Crônica de domingo – Namoro e casamento

NAMORO E CASAMENTO

Eliakim Ferreira Oliveira

Os amantes, de René Magritte

O NAMORO

1.

A mais linda camisa rosa, com uns babados, debrum, calça de sarja branca, a sapatilha que combinava com tudo. Ela usava óculos, cabelos presos, castanhos claros, uma franja. Quarenta anos? O lábio carnudo brilhava. E o queixinho (ai, que queixinho) arrebitado, sempre arrebitado. Atende o celular. O sotaque do Recife, o mais lindo de todos, ela diz:

            — Tu bem? Tão desanimado ultimamente.

            Além disso, meu Deus, ela sabe se preocupar com o outro! Mas o outro tem um grande defeito: é um homem… Olho as mãos dela. Aliança na mão esquerda. Não tem problema. Não tenho ciúme.

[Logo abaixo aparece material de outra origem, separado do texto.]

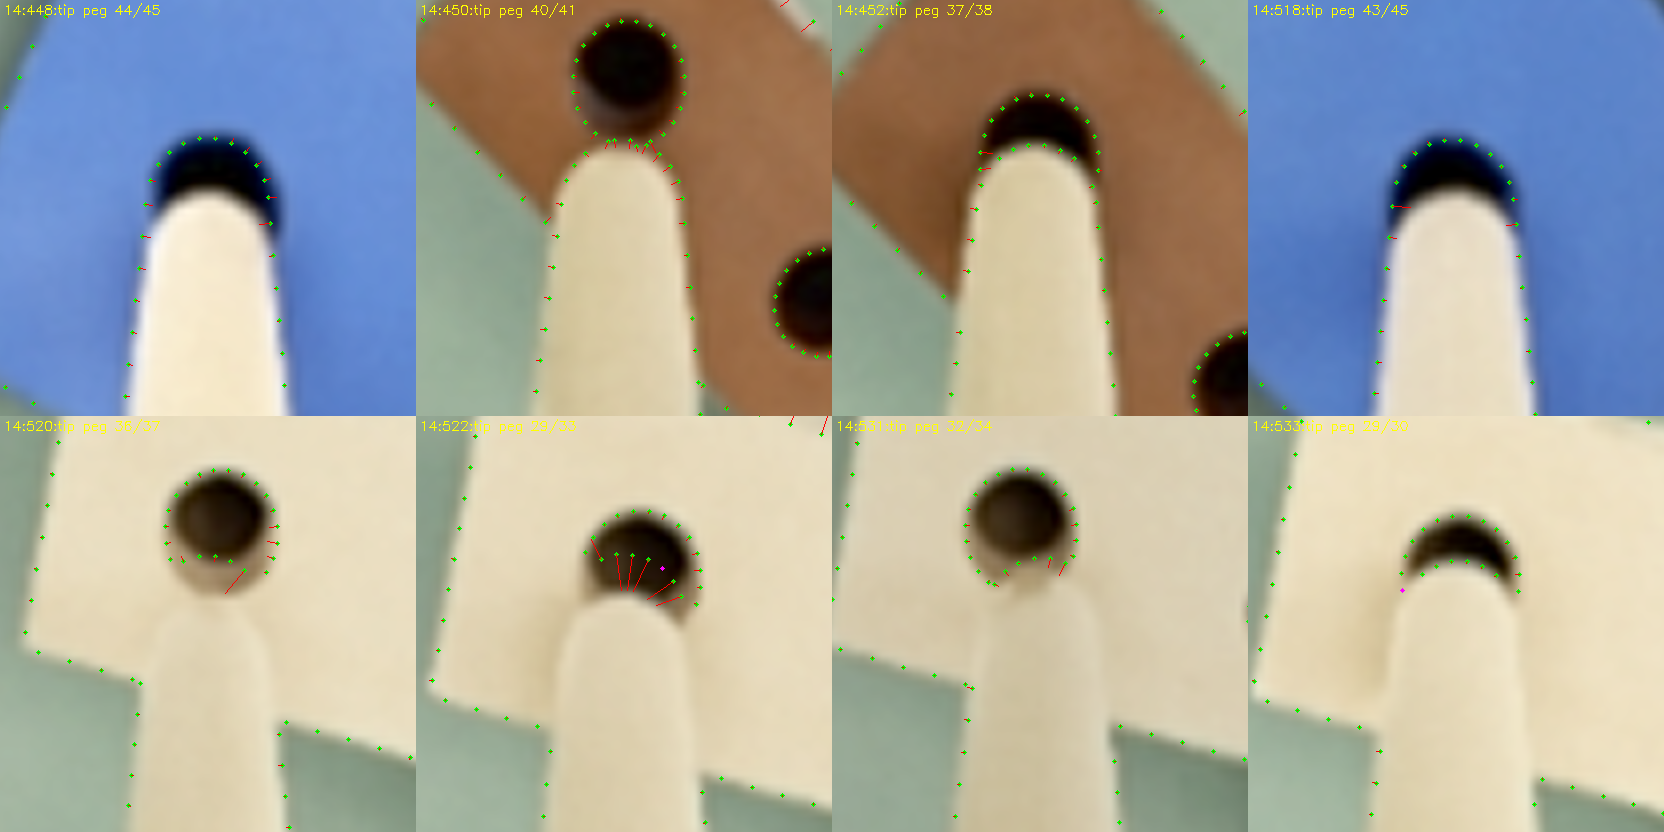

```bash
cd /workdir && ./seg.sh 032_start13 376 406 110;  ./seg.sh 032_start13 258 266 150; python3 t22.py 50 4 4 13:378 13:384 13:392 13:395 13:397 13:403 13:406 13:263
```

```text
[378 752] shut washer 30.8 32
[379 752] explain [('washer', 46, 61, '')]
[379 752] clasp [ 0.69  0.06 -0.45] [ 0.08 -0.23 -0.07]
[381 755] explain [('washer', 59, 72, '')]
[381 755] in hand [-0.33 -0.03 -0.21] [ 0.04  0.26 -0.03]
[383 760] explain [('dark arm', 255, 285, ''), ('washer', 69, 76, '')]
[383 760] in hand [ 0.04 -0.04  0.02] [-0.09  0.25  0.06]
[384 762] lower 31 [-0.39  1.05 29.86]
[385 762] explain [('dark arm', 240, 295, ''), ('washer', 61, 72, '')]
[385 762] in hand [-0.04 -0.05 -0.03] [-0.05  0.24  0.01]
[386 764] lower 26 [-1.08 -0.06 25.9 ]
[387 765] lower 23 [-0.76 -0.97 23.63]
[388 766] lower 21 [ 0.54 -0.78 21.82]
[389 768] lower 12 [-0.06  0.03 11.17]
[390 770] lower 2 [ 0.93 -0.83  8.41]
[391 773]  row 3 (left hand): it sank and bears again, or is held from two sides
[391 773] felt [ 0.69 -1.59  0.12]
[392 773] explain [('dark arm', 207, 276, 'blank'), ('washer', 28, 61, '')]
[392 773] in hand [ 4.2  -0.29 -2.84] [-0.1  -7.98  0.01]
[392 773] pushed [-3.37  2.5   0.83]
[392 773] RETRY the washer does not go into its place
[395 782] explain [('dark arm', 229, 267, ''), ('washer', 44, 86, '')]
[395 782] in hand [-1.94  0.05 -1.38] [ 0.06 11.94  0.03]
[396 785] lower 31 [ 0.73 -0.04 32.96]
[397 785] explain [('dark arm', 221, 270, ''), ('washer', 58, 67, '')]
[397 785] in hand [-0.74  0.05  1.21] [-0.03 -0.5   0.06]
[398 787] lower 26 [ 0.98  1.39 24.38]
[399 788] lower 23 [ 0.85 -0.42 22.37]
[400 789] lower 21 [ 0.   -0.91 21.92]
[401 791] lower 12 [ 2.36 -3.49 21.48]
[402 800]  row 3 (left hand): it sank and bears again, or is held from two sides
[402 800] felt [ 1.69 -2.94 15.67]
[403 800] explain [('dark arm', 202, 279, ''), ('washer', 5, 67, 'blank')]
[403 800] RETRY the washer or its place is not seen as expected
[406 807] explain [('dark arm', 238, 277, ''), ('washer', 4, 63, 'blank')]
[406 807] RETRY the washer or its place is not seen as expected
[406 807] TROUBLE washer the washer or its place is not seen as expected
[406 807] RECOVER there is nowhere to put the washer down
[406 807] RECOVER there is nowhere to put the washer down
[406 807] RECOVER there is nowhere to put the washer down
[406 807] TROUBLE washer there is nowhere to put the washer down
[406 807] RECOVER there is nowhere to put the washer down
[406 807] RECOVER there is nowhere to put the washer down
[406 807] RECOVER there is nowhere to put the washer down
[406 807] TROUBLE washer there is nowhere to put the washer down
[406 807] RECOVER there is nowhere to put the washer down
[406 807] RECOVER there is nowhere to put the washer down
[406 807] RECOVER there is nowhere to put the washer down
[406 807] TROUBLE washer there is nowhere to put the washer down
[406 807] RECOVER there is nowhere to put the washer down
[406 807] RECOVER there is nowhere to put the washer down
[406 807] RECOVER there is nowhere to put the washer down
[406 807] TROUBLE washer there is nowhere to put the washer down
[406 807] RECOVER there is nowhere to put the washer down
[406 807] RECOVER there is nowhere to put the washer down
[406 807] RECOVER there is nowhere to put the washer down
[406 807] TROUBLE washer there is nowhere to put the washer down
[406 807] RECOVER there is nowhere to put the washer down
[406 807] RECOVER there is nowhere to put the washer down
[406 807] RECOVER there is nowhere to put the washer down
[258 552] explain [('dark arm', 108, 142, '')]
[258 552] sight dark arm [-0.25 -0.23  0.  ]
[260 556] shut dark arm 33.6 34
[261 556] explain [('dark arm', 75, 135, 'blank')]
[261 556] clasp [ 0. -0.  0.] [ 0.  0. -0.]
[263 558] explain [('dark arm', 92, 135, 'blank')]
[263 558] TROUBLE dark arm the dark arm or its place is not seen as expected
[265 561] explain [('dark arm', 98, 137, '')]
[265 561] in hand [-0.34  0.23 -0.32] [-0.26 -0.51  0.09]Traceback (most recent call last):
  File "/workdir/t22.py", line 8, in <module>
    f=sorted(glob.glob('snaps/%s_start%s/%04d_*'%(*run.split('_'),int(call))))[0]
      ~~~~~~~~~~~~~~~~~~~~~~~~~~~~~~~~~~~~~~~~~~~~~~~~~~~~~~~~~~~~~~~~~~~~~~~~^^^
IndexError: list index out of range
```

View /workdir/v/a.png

            Assim que ela se levanta, me levanto também. Paro diante dela. Ela me encara, encabulada. Não resisto:

            — Essa camisa fica muito bem em você.

            Ganho um sorriso. Alvo, luminoso, linguinha rosa, o canino, chego a ver a sininho da garganta.

            — Obrigada! — ela responde.

            E ouço de novo aquela voz, agora em minha direção, contra o meu rosto. Me arrepio, ela me cumprimenta com o olhar e mais um sorriso. Volta a andar. Eu me viro para vê-la. Olho absorto o ir e vir do quadril. Mesmo longe, ao fim do corredor, mesmo quando ela entra em outro, prestes a não ser vista, olho, torço o pescoço, o máximo que posso — ela indo embora.

2.

Na década de 60, Bioy Casares vem ao Brasil. Era a época em que os argentinos ainda chamavam os brasileiros de “brasileros” (de um dia para o outro, passaram a nos chamar “brasileños”. Até o fim da vida, no entanto, Casares nos chamava, com orgulho, “brasileros”.). Aqui Casares conhece a “brasilera” Ofélia. Segundo ele, encantadora, como toda “brasilera”. Apaixonam-se, tornam-se íntimos. Mas ele tem de voltar à Argentina. Anos depois, retorna ao Brasil. Sai em busca de Ofélia. Encontra moças parecidas, mas não a sua Ofélia. Volta de novo à Argentina. Recebe uma carta. De Ofélia! De Ofélia! Abre-a, lê e se surpreende:

            “Velho atrevido. Você nunca me verá de novo”.

            Encantadoras “las brasileras”. Pero de temperamento fuerte.

O CASAMENTO

1.

— Ela aceitou o pedido de casamento!

— Casar? Tão jovem?

— Sempre foi meu sonho…

— Sonho? Hoje quem é que sonha em se casar?

— Não, meu sonho sempre foi me separar.

2.

— Ai, doutor, acho que nosso casamento está acabado.

— Por que, Maria?

— Eu descobri algo terrível sobre meu marido.

— Conte-me.

— Ele é cônjuge… Não dá pra continuar casada com um cônjuge.